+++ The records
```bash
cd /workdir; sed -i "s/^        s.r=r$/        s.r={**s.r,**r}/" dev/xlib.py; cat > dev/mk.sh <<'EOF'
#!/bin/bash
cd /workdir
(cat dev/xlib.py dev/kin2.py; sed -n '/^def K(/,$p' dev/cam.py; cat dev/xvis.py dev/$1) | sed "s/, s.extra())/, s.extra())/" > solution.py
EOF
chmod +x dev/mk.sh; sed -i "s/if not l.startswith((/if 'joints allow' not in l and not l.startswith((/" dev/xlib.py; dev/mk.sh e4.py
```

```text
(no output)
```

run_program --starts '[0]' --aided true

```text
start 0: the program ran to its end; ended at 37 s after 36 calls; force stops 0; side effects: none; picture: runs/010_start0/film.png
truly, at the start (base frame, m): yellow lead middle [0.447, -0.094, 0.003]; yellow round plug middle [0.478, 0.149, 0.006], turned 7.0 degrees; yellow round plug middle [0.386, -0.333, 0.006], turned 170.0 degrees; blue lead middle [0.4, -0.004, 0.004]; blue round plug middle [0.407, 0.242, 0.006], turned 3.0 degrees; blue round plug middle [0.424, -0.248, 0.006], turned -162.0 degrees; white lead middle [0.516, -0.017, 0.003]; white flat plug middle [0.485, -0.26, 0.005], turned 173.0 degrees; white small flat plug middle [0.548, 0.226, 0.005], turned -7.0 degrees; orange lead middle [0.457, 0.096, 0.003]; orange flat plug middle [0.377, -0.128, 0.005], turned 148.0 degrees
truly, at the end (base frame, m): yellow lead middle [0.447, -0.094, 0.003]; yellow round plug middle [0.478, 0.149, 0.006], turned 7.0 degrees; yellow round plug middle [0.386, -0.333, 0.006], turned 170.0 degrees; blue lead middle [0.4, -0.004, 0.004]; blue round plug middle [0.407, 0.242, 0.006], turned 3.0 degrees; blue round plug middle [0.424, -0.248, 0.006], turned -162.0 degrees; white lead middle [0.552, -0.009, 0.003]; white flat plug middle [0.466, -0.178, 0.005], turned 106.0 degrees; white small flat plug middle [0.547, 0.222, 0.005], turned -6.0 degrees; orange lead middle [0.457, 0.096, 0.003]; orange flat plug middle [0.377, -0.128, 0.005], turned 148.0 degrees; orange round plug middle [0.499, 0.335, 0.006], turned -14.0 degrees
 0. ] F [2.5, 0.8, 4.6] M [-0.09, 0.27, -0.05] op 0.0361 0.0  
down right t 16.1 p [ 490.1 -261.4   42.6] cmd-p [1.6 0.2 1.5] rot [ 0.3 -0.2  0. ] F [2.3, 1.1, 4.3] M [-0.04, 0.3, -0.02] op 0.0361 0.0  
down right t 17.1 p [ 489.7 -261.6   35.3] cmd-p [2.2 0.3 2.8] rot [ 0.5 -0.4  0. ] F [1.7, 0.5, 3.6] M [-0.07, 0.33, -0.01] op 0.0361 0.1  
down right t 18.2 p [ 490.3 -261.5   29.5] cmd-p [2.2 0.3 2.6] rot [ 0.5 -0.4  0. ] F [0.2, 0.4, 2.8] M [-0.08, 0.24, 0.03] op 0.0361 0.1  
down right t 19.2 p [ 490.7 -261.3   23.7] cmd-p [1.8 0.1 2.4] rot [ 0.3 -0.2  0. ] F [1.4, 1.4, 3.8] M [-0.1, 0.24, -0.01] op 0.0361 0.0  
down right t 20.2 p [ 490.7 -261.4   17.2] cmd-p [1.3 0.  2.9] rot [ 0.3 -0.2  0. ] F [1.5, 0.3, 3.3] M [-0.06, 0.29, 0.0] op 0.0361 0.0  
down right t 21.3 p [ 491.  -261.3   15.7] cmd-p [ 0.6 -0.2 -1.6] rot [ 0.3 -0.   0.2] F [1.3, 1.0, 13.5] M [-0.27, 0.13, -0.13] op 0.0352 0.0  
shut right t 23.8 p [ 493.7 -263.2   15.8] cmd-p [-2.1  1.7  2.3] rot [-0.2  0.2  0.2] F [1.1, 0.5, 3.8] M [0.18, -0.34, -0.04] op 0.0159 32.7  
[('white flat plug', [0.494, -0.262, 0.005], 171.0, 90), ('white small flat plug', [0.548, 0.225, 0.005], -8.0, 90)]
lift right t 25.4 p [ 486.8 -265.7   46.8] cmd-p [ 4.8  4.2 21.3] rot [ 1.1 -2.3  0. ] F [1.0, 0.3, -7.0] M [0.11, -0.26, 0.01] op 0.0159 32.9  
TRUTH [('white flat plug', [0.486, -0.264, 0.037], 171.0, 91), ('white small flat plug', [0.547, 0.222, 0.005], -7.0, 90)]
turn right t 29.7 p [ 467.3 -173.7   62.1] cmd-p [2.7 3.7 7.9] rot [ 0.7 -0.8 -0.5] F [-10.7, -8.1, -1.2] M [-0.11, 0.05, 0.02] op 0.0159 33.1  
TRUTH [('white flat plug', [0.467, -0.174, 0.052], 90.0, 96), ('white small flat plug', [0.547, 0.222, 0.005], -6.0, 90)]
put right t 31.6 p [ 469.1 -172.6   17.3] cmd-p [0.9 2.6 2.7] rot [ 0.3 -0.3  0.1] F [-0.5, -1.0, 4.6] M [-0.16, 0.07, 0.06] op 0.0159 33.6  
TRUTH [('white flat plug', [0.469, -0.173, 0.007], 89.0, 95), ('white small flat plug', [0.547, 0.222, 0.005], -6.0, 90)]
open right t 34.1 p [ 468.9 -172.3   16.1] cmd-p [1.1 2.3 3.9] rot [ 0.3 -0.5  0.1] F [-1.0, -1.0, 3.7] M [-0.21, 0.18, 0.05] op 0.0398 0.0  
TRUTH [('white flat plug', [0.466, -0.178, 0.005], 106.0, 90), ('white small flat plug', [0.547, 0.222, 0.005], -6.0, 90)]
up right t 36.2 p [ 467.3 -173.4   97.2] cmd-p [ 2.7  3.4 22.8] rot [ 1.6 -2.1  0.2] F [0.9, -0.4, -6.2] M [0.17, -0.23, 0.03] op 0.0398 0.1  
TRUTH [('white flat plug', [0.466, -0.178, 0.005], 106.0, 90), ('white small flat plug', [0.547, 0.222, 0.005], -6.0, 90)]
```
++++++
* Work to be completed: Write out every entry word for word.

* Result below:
```bash
cd /workdir; sed -i "s/^        s.r=r$/        s.r={**s.r,**r}/" dev/xlib.py; cat > dev/mk.sh <<'EOF'
#!/bin/bash
cd /workdir
(cat dev/xlib.py dev/kin2.py; sed -n '/^def K(/,$p' dev/cam.py; cat dev/xvis.py dev/$1) | sed "s/, s.extra())/, s.extra())/" > solution.py
EOF
chmod +x dev/mk.sh; sed -i "s/if not l.startswith((/if 'joints allow' not in l and not l.startswith((/" dev/xlib.py; dev/mk.sh e4.py
```

```text
(no output)
```

run_program --starts '[0]' --aided true

```text
start 0: the program ran to its end; ended at 37 s after 36 calls; force stops 0; side effects: none; picture: runs/010_start0/film.png
truly, at the start (base frame, m): yellow lead middle [0.447, -0.094, 0.003]; yellow round plug middle [0.478, 0.149, 0.006], turned 7.0 degrees; yellow round plug middle [0.386, -0.333, 0.006], turned 170.0 degrees; blue lead middle [0.4, -0.004, 0.004]; blue round plug middle [0.407, 0.242, 0.006], turned 3.0 degrees; blue round plug middle [0.424, -0.248, 0.006], turned -162.0 degrees; white lead middle [0.516, -0.017, 0.003]; white flat plug middle [0.485, -0.26, 0.005], turned 173.0 degrees; white small flat plug middle [0.548, 0.226, 0.005], turned -7.0 degrees; orange lead middle [0.457, 0.096, 0.003]; orange flat plug middle [0.377, -0.128, 0.005], turned 148.0 degrees
truly, at the end (base frame, m): yellow lead middle [0.447, -0.094, 0.003]; yellow round plug middle [0.478, 0.149, 0.006], turned 7.0 degrees; yellow round plug middle [0.386, -0.333, 0.006], turned 170.0 degrees; blue lead middle [0.4, -0.004, 0.004]; blue round plug middle [0.407, 0.242, 0.006], turned 3.0 degrees; blue round plug middle [0.424, -0.248, 0.006], turned -162.0 degrees; white lead middle [0.552, -0.009, 0.003]; white flat plug middle [0.466, -0.178, 0.005], turned 106.0 degrees; white small flat plug middle [0.547, 0.222, 0.005], turned -6.0 degrees; orange lead middle [0.457, 0.096, 0.003]; orange flat plug middle [0.377, -0.128, 0.005], turned 148.0 degrees; orange round plug middle [0.499, 0.335, 0.006], turned -14.0 degrees
 0. ] F [2.5, 0.8, 4.6] M [-0.09, 0.27, -0.05] op 0.0361 0.0  
down right t 16.1 p [ 490.1 -261.4   42.6] cmd-p [1.6 0.2 1.5] rot [ 0.3 -0.2  0. ] F [2.3, 1.1, 4.3] M [-0.04, 0.3, -0.02] op 0.0361 0.0  
down right t 17.1 p [ 489.7 -261.6   35.3] cmd-p [2.2 0.3 2.8] rot [ 0.5 -0.4  0. ] F [1.7, 0.5, 3.6] M [-0.07, 0.33, -0.01] op 0.0361 0.1  
down right t 18.2 p [ 490.3 -261.5   29.5] cmd-p [2.2 0.3 2.6] rot [ 0.5 -0.4  0. ] F [0.2, 0.4, 2.8] M [-0.08, 0.24, 0.03] op 0.0361 0.1  
down right t 19.2 p [ 490.7 -261.3   23.7] cmd-p [1.8 0.1 2.4] rot [ 0.3 -0.2  0. ] F [1.4, 1.4, 3.8] M [-0.1, 0.24, -0.01] op 0.0361 0.0  
down right t 20.2 p [ 490.7 -261.4   17.2] cmd-p [1.3 0.  2.9] rot [ 0.3 -0.2  0. ] F [1.5, 0.3, 3.3] M [-0.06, 0.29, 0.0] op 0.0361 0.0  
down right t 21.3 p [ 491.  -261.3   15.7] cmd-p [ 0.6 -0.2 -1.6] rot [ 0.3 -0.   0.2] F [1.3, 1.0, 13.5] M [-0.27, 0.13, -0.13] op 0.0352 0.0  
shut right t 23.8 p [ 493.7 -263.2   15.8] cmd-p [-2.1  1.7  2.3] rot [-0.2  0.2  0.2] F [1.1, 0.5, 3.8] M [0.18, -0.34, -0.04] op 0.0159 32.7  
[('white flat plug', [0.494, -0.262, 0.005], 171.0, 90), ('white small flat plug', [0.548, 0.225, 0.005], -8.0, 90)]
lift right t 25.4 p [ 486.8 -265.7   46.8] cmd-p [ 4.8  4.2 21.3] rot [ 1.1 -2.3  0. ] F [1.0, 0.3, -7.0] M [0.11, -0.26, 0.01] op 0.0159 32.9  
TRUTH [('white flat plug', [0.486, -0.264, 0.037], 171.0, 91), ('white small flat plug', [0.547, 0.222, 0.005], -7.0, 90)]
turn right t 29.7 p [ 467.3 -173.7   62.1] cmd-p [2.7 3.7 7.9] rot [ 0.7 -0.8 -0.5] F [-10.7, -8.1, -1.2] M [-0.11, 0.05, 0.02] op 0.0159 33.1  
TRUTH [('white flat plug', [0.467, -0.174, 0.052], 90.0, 96), ('white small flat plug', [0.547, 0.222, 0.005], -6.0, 90)]
put right t 31.6 p [ 469.1 -172.6   17.3] cmd-p [0.9 2.6 2.7] rot [ 0.3 -0.3  0.1] F [-0.5, -1.0, 4.6] M [-0.16, 0.07, 0.06] op 0.0159 33.6  
TRUTH [('white flat plug', [0.469, -0.173, 0.007], 89.0, 95), ('white small flat plug', [0.547, 0.222, 0.005], -6.0, 90)]
open right t 34.1 p [ 468.9 -172.3   16.1] cmd-p [1.1 2.3 3.9] rot [ 0.3 -0.5  0.1] F [-1.0, -1.0, 3.7] M [-0.21, 0.18, 0.05] op 0.0398 0.0  
TRUTH [('white flat plug', [0.466, -0.178, 0.005], 106.0, 90), ('white small flat plug', [0.547, 0.222, 0.005], -6.0, 90)]
up right t 36.2 p [ 467.3 -173.4   97.2] cmd-p [ 2.7  3.4 22.8] rot [ 1.6 -2.1  0.2] F [0.9, -0.4, -6.2] M [0.17, -0.23, 0.03] op 0.0398 0.1  
TRUTH [('white flat plug', [0.466, -0.178, 0.005], 106.0, 90), ('white small flat plug', [0.547, 0.222, 0.005], -6.0, 90)]
```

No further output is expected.